We recognize the rule that, as between the two of them, a creditor receiving payments from his debtor, without any direction as to their application, may apply them to any legal debt, secured or unsecured, which he holds against his debtor. Straub v. Chemical Bank, Ky.App., 608 S.W.2d 71 (1980). But where a third-party creditor executes a subordination agreement in favor of said creditor, the latter has an implied duty under equitable principles to apply the payment it receives from the debtor in a manner which does not prejudice the third-party creditor's subordinated security interest.
In McNeely, supra, 102 S.W.2d at 392, we stated that
... where neither debtor nor creditor has applied the payment made, the court, in making the application, should exercise a sound discretion according to equitable principles so as to effectuate justice according to the equities of the case. (Citation omitted.) This rule is particularly applicable where the equities of a third person are involved. In such cases the court will apply the payments as may seem reasonable and just according to the rights of all parties involved. (Citations omitted.)
Equity requires the Bank to effectuate justice according to the understanding of the parties as represented by the subordination agreement. That being so, equity recognizes as done that which ought to be done, and the judgment has the practical effect of conforming it. Bowen v. Frazier, Ky., 444 S.W.2d 728 (1969).

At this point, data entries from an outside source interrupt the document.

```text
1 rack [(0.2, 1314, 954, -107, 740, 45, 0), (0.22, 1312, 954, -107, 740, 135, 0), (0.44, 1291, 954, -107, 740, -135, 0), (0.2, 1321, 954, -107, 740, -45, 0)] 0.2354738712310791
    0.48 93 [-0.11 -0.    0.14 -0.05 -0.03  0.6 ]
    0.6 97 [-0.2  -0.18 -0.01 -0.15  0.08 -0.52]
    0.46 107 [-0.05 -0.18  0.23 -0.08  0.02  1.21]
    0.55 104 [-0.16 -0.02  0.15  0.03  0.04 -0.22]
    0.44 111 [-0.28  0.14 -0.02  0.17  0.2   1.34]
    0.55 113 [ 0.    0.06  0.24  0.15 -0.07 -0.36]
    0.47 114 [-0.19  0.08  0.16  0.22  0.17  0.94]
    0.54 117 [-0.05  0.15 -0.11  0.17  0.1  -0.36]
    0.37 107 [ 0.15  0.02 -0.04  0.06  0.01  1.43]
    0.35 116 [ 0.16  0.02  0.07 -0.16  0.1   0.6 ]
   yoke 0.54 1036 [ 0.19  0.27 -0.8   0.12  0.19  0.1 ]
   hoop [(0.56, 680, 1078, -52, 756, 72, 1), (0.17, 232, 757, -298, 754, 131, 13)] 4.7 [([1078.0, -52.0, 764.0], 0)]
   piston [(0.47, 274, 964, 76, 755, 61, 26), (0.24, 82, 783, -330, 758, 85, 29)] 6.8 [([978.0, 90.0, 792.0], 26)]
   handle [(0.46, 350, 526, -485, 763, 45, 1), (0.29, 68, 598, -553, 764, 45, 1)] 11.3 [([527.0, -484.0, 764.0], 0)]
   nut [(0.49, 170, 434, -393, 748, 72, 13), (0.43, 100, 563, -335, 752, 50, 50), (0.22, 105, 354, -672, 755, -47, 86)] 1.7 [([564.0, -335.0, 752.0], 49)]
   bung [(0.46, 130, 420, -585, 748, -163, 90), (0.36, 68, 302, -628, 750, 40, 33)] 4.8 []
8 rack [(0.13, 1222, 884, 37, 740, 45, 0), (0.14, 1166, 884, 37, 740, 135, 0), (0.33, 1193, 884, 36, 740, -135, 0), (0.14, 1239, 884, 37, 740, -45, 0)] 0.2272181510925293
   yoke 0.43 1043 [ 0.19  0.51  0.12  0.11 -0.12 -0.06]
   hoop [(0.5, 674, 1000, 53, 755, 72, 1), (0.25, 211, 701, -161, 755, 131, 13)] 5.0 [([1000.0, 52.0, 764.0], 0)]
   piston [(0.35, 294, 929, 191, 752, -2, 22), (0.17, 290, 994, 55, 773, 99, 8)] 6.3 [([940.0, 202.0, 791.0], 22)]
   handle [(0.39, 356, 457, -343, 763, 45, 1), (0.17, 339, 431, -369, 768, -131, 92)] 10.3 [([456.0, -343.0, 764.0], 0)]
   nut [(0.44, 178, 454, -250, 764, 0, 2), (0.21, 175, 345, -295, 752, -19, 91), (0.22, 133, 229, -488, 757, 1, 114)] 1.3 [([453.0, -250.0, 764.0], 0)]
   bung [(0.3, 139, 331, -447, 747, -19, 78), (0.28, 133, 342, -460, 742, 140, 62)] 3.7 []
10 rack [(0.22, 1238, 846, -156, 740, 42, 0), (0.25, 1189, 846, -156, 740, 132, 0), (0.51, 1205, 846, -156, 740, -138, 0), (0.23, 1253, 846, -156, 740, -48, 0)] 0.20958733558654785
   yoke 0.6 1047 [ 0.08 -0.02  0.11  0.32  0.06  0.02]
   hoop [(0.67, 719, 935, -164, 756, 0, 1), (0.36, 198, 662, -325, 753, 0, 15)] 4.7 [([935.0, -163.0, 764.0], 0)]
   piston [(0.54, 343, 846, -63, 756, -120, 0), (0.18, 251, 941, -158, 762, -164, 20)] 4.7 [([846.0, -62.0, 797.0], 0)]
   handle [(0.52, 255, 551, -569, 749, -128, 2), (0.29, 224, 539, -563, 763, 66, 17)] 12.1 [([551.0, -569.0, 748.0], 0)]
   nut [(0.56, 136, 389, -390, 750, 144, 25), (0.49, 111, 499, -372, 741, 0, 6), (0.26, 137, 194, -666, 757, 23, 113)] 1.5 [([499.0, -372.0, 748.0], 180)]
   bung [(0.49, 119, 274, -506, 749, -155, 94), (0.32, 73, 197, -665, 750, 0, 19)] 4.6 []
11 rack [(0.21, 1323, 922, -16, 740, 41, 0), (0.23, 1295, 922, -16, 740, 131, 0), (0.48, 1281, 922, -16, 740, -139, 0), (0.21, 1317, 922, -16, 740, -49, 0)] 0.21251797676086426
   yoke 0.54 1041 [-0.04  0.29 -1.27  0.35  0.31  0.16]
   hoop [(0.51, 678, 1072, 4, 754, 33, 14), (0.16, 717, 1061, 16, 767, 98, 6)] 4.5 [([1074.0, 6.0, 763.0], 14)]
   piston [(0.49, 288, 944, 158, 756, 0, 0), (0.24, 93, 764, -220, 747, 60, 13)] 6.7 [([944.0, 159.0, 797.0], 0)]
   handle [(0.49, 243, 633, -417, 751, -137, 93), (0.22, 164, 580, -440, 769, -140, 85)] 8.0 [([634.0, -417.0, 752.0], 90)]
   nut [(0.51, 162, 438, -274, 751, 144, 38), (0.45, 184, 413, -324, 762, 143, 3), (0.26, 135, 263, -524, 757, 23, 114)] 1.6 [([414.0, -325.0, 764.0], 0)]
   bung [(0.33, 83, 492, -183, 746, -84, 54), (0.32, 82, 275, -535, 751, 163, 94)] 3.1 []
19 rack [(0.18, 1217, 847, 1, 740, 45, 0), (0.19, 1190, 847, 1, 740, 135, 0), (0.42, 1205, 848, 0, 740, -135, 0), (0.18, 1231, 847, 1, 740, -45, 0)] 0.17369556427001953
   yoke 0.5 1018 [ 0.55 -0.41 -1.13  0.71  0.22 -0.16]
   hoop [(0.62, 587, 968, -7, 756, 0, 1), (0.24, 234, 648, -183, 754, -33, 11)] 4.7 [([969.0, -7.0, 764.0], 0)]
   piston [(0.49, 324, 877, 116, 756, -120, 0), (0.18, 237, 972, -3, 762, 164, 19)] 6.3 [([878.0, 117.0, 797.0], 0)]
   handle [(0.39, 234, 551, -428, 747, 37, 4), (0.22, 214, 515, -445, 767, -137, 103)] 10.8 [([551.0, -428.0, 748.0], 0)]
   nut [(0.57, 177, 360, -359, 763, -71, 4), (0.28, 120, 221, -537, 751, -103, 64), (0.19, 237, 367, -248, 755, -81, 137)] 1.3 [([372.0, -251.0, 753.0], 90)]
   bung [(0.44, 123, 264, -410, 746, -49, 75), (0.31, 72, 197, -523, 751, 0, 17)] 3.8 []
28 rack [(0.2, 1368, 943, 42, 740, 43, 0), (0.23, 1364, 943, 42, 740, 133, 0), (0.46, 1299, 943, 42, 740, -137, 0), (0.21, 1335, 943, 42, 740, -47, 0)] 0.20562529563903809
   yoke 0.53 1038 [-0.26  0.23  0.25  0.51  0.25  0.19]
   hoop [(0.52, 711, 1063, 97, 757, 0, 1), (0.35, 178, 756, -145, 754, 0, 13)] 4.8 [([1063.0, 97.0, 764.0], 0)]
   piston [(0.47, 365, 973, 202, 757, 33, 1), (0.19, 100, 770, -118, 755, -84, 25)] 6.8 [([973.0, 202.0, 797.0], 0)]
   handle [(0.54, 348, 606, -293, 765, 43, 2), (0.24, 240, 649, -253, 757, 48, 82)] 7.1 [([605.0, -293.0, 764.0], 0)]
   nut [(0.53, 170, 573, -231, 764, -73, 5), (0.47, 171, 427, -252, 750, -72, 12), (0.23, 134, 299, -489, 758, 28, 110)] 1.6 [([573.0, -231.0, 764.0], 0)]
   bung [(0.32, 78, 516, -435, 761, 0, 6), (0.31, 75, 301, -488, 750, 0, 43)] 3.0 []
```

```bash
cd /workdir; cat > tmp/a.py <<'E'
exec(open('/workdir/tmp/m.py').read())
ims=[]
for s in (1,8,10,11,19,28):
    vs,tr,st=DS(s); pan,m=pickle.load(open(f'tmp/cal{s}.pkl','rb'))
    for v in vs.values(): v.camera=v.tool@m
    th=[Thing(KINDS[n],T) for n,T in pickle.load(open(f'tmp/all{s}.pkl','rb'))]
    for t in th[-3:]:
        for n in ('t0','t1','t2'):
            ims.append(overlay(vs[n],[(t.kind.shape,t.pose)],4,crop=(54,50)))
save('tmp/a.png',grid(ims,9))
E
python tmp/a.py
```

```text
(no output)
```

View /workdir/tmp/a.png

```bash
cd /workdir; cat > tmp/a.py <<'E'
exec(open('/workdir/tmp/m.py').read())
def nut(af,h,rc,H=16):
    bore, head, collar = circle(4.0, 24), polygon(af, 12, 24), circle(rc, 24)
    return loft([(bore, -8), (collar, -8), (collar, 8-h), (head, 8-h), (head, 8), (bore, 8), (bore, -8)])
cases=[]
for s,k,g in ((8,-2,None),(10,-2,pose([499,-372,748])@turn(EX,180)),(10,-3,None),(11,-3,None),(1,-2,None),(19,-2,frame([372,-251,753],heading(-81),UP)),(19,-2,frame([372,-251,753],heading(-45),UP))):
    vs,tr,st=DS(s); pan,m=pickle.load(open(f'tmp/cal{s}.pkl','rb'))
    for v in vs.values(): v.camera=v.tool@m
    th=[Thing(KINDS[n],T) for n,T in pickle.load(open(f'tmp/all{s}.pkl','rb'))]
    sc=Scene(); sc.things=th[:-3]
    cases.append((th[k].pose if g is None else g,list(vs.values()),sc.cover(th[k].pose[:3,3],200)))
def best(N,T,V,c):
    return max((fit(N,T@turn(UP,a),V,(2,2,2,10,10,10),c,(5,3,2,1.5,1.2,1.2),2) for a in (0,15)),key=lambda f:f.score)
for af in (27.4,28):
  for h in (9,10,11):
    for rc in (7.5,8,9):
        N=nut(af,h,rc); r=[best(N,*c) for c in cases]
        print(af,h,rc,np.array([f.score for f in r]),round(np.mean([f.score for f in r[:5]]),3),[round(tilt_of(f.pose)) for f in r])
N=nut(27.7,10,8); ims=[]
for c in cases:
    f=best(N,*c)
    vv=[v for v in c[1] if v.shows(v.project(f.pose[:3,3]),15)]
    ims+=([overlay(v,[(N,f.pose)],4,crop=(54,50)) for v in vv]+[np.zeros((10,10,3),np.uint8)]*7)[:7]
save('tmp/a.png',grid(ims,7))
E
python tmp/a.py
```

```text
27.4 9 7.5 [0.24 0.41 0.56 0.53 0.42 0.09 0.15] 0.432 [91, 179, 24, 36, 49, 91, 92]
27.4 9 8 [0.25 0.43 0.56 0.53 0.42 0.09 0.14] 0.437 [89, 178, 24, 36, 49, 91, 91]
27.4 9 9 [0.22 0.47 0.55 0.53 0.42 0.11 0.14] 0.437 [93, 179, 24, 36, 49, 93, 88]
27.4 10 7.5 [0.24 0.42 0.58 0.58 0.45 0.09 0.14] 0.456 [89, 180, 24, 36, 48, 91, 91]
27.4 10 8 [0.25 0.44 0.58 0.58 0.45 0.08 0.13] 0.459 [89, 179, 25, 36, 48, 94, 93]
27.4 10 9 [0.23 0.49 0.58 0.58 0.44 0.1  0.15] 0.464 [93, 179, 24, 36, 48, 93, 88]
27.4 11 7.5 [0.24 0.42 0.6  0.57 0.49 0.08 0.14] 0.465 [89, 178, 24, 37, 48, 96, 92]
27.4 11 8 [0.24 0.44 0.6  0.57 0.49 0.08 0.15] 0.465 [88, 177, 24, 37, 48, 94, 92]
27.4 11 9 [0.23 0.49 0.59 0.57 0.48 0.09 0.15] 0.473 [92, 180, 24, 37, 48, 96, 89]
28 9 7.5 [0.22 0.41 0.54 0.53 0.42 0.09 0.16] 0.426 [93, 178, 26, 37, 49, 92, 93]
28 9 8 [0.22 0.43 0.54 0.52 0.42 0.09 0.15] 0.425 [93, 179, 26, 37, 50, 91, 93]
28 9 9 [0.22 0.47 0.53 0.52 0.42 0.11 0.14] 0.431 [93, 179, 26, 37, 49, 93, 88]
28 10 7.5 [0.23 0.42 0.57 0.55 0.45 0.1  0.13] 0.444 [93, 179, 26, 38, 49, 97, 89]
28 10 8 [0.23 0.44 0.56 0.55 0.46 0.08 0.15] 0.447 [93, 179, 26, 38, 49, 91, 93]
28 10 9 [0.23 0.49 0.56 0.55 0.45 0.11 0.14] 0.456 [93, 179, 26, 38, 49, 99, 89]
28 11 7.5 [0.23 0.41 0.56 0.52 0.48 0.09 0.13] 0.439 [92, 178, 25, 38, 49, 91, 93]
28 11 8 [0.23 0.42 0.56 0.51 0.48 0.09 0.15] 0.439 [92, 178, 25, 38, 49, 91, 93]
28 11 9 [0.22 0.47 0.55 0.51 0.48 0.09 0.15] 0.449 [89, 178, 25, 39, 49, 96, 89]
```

The decisions of the Court of Appeals and Montgomery Circuit Court are reversed and the matter is remanded to the trial court. The proceeds of the foreclosure sale shall be distributed in accordance with this decision.
STEPHENS, C.J., and COMBS, LAMBERT, LEIBSON and REYNOLDS, JJ., concur.
WINTERSHEIMER, J., dissents by separate opinion.
WINTERSHEIMER, Justice, dissenting.
I respectfully dissent from the majority opinion because I do not believe the subordination agreement requires the interpretation placed on it by the majority and the doctrine of equitable subrogation is not applicable. If this case is to be reversed and remanded, I believe that the most that should be required is a vacation of the summary judgment and a remand for a determination of the allegedly ambiguous phrase.
The subordination agreement does not make any provision about the application of payments. There is no reference to any preexisting indebtedness, nor a limitation on the total indebtedness. The existing law expressed in Martuscelli v. Planters Bank & Trust Co., Ky.App., 705 S.W.2d 938 (1986) is at variance with the conclusion reached by the majority opinion. There is no clear evidence of fraud or overreaching, and there is no basis to insert into the agreement conditions which could have been stated in the original agreement.
Equitable subrogation has been limited to situations where it is necessary to avoid unjust enrichment. See United Pacific Ins. Co. v. First National Bank, Ky., 457 S.W.2d 833 (1970). Reliance on McNeely, supra, is inappropriate because there was no assignment of the first mortgage, nor any agreement by the second mortgagee to subordinate his security. It is not the function of this Court to change obligations of contract which the parties have made, nor to add a condition which was not written into the original contract. White v. Winchester Land Development Corp., Ky. App., 584 S.W.2d 56 (1979).
I believe the circuit judge and the Court of Appeals have correctly analyzed the language of the subordination agreement, and I would not disturb their decision.